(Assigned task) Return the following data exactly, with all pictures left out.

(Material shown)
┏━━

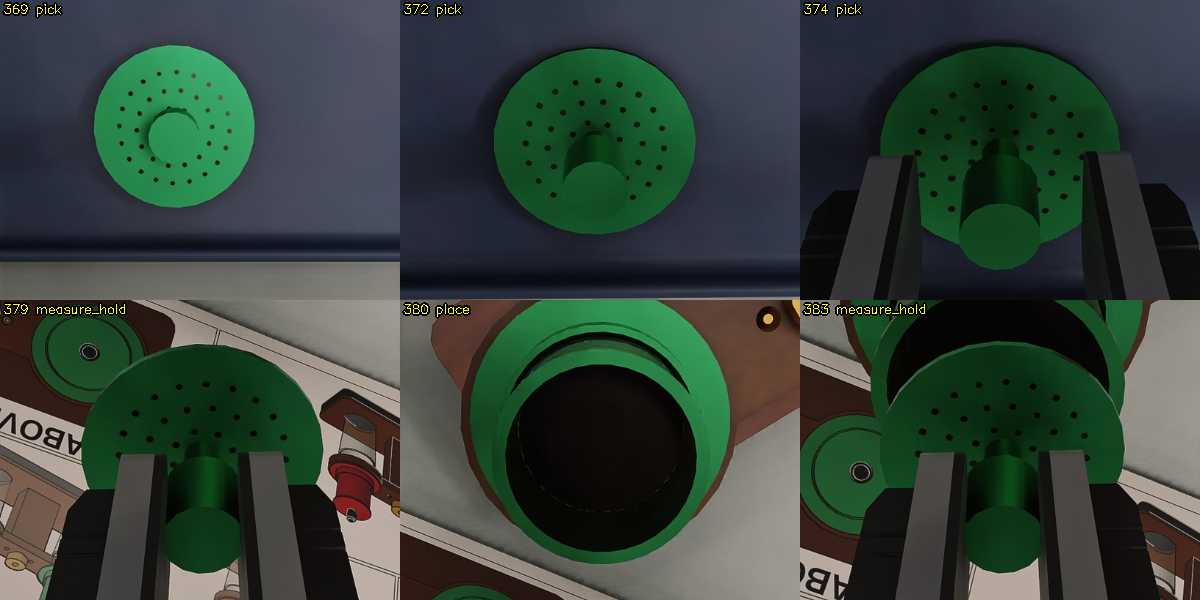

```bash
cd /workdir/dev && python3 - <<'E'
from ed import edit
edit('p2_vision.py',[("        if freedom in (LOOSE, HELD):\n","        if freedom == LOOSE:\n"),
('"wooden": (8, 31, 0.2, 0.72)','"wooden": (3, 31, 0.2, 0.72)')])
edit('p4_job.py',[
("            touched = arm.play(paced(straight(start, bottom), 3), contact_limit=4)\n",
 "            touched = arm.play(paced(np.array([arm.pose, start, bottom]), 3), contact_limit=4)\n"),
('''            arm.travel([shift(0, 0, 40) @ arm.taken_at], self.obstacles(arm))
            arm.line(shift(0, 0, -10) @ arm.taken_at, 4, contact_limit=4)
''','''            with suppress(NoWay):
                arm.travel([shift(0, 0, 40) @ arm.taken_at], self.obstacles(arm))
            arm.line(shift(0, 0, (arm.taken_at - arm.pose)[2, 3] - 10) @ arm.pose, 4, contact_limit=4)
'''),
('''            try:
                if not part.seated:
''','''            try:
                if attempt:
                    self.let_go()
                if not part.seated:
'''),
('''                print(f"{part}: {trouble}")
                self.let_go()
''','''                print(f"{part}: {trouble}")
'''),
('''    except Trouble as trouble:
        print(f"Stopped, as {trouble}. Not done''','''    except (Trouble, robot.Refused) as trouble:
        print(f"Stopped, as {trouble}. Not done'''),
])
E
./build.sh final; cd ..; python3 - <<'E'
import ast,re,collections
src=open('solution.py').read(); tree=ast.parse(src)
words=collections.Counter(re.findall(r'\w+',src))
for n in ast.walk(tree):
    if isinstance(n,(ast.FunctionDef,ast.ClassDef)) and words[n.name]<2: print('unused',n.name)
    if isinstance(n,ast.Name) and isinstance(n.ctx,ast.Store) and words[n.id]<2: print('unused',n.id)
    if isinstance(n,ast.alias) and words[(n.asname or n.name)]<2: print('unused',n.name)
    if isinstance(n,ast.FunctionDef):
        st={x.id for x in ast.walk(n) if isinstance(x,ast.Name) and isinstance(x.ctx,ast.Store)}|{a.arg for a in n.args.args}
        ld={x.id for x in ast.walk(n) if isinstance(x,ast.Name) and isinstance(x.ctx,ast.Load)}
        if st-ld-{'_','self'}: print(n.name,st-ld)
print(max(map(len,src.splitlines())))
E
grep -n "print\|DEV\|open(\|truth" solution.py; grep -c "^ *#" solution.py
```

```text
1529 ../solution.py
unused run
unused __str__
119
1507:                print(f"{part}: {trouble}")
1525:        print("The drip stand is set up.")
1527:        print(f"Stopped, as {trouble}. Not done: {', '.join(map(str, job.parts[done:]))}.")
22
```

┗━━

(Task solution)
```bash
cd /workdir/dev && python3 - <<'E'
from ed import edit
edit('p2_vision.py',[("        if freedom in (LOOSE, HELD):\n","        if freedom == LOOSE:\n"),
('"wooden": (8, 31, 0.2, 0.72)','"wooden": (3, 31, 0.2, 0.72)')])
edit('p4_job.py',[
("            touched = arm.play(paced(straight(start, bottom), 3), contact_limit=4)\n",
 "            touched = arm.play(paced(np.array([arm.pose, start, bottom]), 3), contact_limit=4)\n"),
('''            arm.travel([shift(0, 0, 40) @ arm.taken_at], self.obstacles(arm))
            arm.line(shift(0, 0, -10) @ arm.taken_at, 4, contact_limit=4)
''','''            with suppress(NoWay):
                arm.travel([shift(0, 0, 40) @ arm.taken_at], self.obstacles(arm))
            arm.line(shift(0, 0, (arm.taken_at - arm.pose)[2, 3] - 10) @ arm.pose, 4, contact_limit=4)
'''),
('''            try:
                if not part.seated:
''','''            try:
                if attempt:
                    self.let_go()
                if not part.seated:
'''),
('''                print(f"{part}: {trouble}")
                self.let_go()
''','''                print(f"{part}: {trouble}")
'''),
('''    except Trouble as trouble:
        print(f"Stopped, as {trouble}. Not done''','''    except (Trouble, robot.Refused) as trouble:
        print(f"Stopped, as {trouble}. Not done'''),
])
E
./build.sh final; cd ..; python3 - <<'E'
import ast,re,collections
src=open('solution.py').read(); tree=ast.parse(src)
words=collections.Counter(re.findall(r'\w+',src))
for n in ast.walk(tree):
    if isinstance(n,(ast.FunctionDef,ast.ClassDef)) and words[n.name]<2: print('unused',n.name)
    if isinstance(n,ast.Name) and isinstance(n.ctx,ast.Store) and words[n.id]<2: print('unused',n.id)
    if isinstance(n,ast.alias) and words[(n.asname or n.name)]<2: print('unused',n.name)
    if isinstance(n,ast.FunctionDef):
        st={x.id for x in ast.walk(n) if isinstance(x,ast.Name) and isinstance(x.ctx,ast.Store)}|{a.arg for a in n.args.args}
        ld={x.id for x in ast.walk(n) if isinstance(x,ast.Name) and isinstance(x.ctx,ast.Load)}
        if st-ld-{'_','self'}: print(n.name,st-ld)
print(max(map(len,src.splitlines())))
E
grep -n "print\|DEV\|open(\|truth" solution.py; grep -c "^ *#" solution.py
```

```text
1529 ../solution.py
unused run
unused __str__
119
1507:                print(f"{part}: {trouble}")
1525:        print("The drip stand is set up.")
1527:        print(f"Stopped, as {trouble}. Not done: {', '.join(map(str, job.parts[done:]))}.")
22
```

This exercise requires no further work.